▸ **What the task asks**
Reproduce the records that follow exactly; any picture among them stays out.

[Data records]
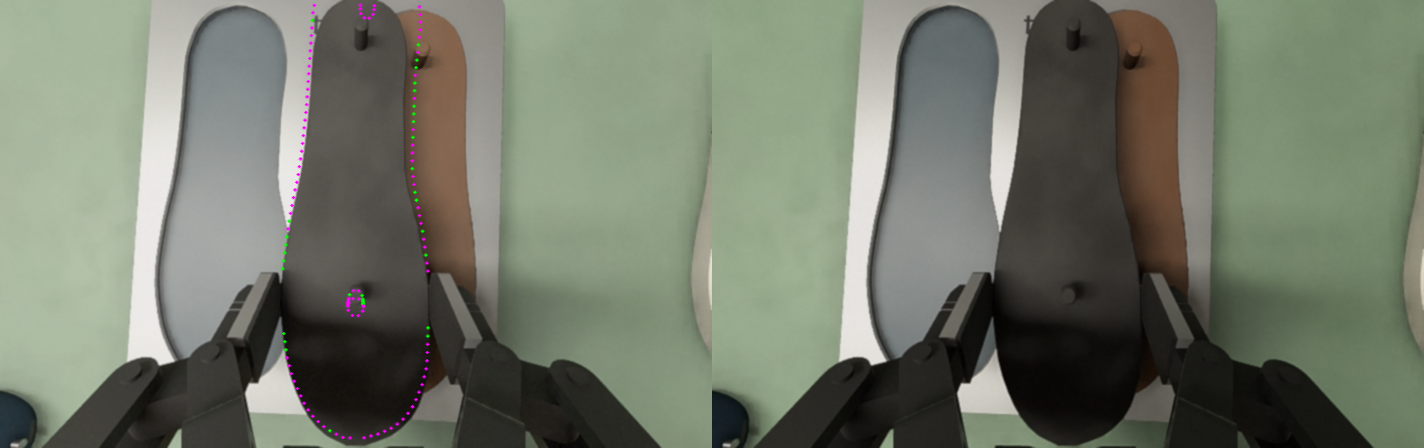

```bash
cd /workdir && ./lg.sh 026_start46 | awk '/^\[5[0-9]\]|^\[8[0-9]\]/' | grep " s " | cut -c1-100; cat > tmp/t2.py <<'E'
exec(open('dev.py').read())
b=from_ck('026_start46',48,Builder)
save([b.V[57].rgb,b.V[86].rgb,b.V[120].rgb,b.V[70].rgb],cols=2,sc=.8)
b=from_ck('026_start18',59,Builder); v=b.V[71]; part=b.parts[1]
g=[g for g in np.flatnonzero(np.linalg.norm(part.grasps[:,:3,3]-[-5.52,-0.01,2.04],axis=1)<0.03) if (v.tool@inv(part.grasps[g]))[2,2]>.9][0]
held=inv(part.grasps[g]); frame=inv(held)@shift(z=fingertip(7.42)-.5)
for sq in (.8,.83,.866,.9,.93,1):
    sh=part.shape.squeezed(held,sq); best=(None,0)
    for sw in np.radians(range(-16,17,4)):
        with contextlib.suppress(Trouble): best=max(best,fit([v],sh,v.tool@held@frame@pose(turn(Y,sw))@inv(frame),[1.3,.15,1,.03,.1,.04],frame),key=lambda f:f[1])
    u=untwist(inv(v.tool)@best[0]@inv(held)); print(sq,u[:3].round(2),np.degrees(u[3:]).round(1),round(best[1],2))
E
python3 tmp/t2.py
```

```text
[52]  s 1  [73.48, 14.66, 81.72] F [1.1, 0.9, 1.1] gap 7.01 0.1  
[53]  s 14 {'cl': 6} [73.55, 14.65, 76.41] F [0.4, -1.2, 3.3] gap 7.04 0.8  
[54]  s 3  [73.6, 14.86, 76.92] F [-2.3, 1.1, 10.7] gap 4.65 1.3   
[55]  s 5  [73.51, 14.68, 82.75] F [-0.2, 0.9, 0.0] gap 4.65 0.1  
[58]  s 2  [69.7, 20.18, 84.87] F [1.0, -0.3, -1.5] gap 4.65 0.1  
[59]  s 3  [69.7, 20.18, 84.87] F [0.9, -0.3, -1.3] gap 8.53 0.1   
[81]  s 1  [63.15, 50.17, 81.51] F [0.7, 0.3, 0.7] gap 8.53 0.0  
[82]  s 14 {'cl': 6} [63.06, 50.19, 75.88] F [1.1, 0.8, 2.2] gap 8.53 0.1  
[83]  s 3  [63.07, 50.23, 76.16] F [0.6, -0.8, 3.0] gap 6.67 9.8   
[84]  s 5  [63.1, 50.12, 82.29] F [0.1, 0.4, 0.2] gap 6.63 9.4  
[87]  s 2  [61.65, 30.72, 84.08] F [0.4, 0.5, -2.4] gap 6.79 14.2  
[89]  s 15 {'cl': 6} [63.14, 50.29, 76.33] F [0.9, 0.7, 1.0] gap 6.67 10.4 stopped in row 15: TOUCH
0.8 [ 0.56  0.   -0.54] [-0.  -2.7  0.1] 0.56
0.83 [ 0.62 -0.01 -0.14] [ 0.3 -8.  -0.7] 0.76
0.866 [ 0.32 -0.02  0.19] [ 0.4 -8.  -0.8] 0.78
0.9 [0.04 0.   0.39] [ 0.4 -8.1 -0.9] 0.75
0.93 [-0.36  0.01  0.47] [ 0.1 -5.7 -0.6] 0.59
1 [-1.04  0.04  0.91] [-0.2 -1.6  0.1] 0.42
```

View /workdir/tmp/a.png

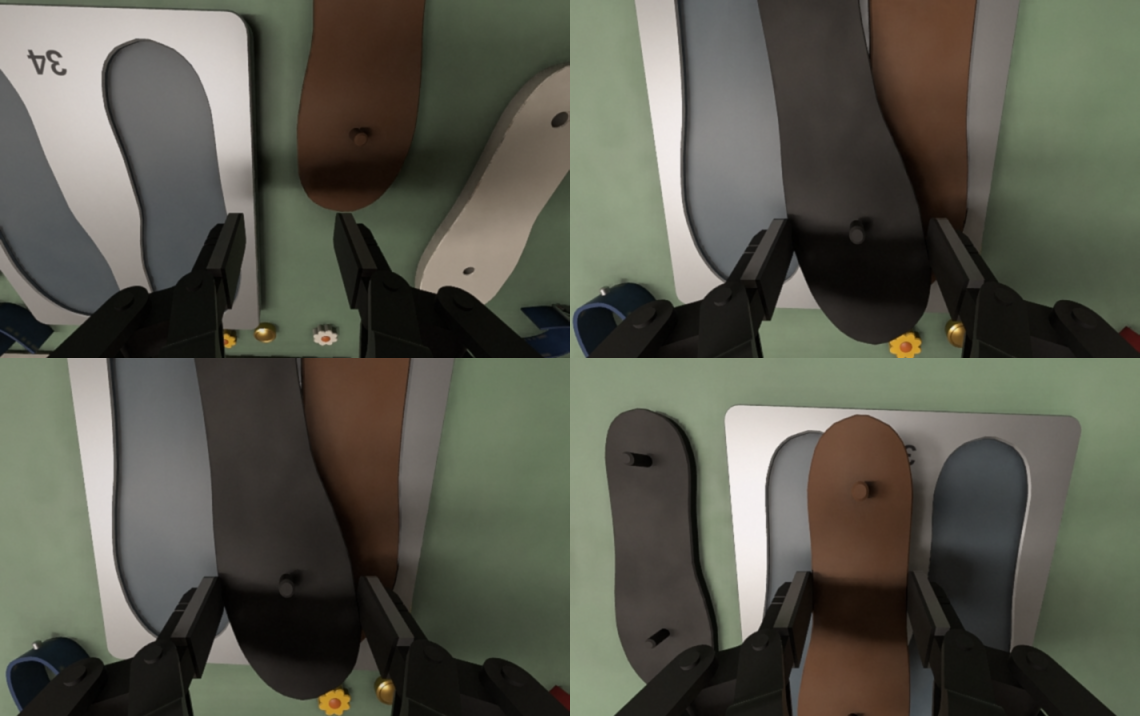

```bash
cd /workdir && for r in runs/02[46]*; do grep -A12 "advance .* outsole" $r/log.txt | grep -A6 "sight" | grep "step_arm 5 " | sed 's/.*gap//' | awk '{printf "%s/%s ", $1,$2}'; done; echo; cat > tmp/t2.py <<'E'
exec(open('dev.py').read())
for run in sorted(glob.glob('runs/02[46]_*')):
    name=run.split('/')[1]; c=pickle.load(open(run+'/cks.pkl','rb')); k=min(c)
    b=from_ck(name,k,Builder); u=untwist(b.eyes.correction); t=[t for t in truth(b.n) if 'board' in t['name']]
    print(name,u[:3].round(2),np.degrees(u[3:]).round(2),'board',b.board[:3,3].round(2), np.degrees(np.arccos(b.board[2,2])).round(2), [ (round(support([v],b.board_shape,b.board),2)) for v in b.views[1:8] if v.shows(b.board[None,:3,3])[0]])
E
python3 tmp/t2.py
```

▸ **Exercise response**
```bash
cd /workdir && ./lg.sh 026_start46 | awk '/^\[5[0-9]\]|^\[8[0-9]\]/' | grep " s " | cut -c1-100; cat > tmp/t2.py <<'E'
exec(open('dev.py').read())
b=from_ck('026_start46',48,Builder)
save([b.V[57].rgb,b.V[86].rgb,b.V[120].rgb,b.V[70].rgb],cols=2,sc=.8)
b=from_ck('026_start18',59,Builder); v=b.V[71]; part=b.parts[1]
g=[g for g in np.flatnonzero(np.linalg.norm(part.grasps[:,:3,3]-[-5.52,-0.01,2.04],axis=1)<0.03) if (v.tool@inv(part.grasps[g]))[2,2]>.9][0]
held=inv(part.grasps[g]); frame=inv(held)@shift(z=fingertip(7.42)-.5)
for sq in (.8,.83,.866,.9,.93,1):
    sh=part.shape.squeezed(held,sq); best=(None,0)
    for sw in np.radians(range(-16,17,4)):
        with contextlib.suppress(Trouble): best=max(best,fit([v],sh,v.tool@held@frame@pose(turn(Y,sw))@inv(frame),[1.3,.15,1,.03,.1,.04],frame),key=lambda f:f[1])
    u=untwist(inv(v.tool)@best[0]@inv(held)); print(sq,u[:3].round(2),np.degrees(u[3:]).round(1),round(best[1],2))
E
python3 tmp/t2.py
```

```text
[52]  s 1  [73.48, 14.66, 81.72] F [1.1, 0.9, 1.1] gap 7.01 0.1  
[53]  s 14 {'cl': 6} [73.55, 14.65, 76.41] F [0.4, -1.2, 3.3] gap 7.04 0.8  
[54]  s 3  [73.6, 14.86, 76.92] F [-2.3, 1.1, 10.7] gap 4.65 1.3   
[55]  s 5  [73.51, 14.68, 82.75] F [-0.2, 0.9, 0.0] gap 4.65 0.1  
[58]  s 2  [69.7, 20.18, 84.87] F [1.0, -0.3, -1.5] gap 4.65 0.1  
[59]  s 3  [69.7, 20.18, 84.87] F [0.9, -0.3, -1.3] gap 8.53 0.1   
[81]  s 1  [63.15, 50.17, 81.51] F [0.7, 0.3, 0.7] gap 8.53 0.0  
[82]  s 14 {'cl': 6} [63.06, 50.19, 75.88] F [1.1, 0.8, 2.2] gap 8.53 0.1  
[83]  s 3  [63.07, 50.23, 76.16] F [0.6, -0.8, 3.0] gap 6.67 9.8   
[84]  s 5  [63.1, 50.12, 82.29] F [0.1, 0.4, 0.2] gap 6.63 9.4  
[87]  s 2  [61.65, 30.72, 84.08] F [0.4, 0.5, -2.4] gap 6.79 14.2  
[89]  s 15 {'cl': 6} [63.14, 50.29, 76.33] F [0.9, 0.7, 1.0] gap 6.67 10.4 stopped in row 15: TOUCH
0.8 [ 0.56  0.   -0.54] [-0.  -2.7  0.1] 0.56
0.83 [ 0.62 -0.01 -0.14] [ 0.3 -8.  -0.7] 0.76
0.866 [ 0.32 -0.02  0.19] [ 0.4 -8.  -0.8] 0.78
0.9 [0.04 0.   0.39] [ 0.4 -8.1 -0.9] 0.75
0.93 [-0.36  0.01  0.47] [ 0.1 -5.7 -0.6] 0.59
1 [-1.04  0.04  0.91] [-0.2 -1.6  0.1] 0.42
```

View /workdir/tmp/a.png


```bash
cd /workdir && for r in runs/02[46]*; do grep -A12 "advance .* outsole" $r/log.txt | grep -A6 "sight" | grep "step_arm 5 " | sed 's/.*gap//' | awk '{printf "%s/%s ", $1,$2}'; done; echo; cat > tmp/t2.py <<'E'
exec(open('dev.py').read())
for run in sorted(glob.glob('runs/02[46]_*')):
    name=run.split('/')[1]; c=pickle.load(open(run+'/cks.pkl','rb')); k=min(c)
    b=from_ck(name,k,Builder); u=untwist(b.eyes.correction); t=[t for t in truth(b.n) if 'board' in t['name']]
    print(name,u[:3].round(2),np.degrees(u[3:]).round(2),'board',b.board[:3,3].round(2), np.degrees(np.arccos(b.board[2,2])).round(2), [ (round(support([v],b.board_shape,b.board),2)) for v in b.views[1:8] if v.shows(b.board[None,:3,3])[0]])
E
python3 tmp/t2.py
```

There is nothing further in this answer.